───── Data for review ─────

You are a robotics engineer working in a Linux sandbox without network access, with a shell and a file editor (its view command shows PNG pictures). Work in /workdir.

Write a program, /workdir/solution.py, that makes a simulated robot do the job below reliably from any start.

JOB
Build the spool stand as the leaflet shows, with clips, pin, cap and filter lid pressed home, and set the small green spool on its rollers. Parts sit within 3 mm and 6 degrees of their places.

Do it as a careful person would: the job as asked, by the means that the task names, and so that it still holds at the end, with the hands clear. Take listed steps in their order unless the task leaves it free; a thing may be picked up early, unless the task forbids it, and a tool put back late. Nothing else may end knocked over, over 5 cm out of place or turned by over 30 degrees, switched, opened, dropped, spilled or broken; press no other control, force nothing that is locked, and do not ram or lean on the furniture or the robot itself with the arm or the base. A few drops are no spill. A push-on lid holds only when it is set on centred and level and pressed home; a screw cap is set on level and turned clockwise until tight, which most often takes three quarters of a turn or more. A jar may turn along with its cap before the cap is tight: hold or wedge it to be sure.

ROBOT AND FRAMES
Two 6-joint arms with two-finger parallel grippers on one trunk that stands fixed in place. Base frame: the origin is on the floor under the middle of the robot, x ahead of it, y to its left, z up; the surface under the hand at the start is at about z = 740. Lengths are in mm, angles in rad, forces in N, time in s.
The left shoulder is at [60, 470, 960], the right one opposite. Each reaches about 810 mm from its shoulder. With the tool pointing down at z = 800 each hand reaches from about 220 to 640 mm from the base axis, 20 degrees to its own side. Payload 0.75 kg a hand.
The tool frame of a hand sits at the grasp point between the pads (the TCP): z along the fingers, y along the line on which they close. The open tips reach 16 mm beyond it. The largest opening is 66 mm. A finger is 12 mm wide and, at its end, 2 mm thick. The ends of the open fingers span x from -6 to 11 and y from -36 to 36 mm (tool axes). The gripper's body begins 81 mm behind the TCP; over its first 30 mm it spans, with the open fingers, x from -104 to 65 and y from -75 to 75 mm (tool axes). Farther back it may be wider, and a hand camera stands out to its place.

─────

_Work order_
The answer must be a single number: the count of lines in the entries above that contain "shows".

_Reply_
2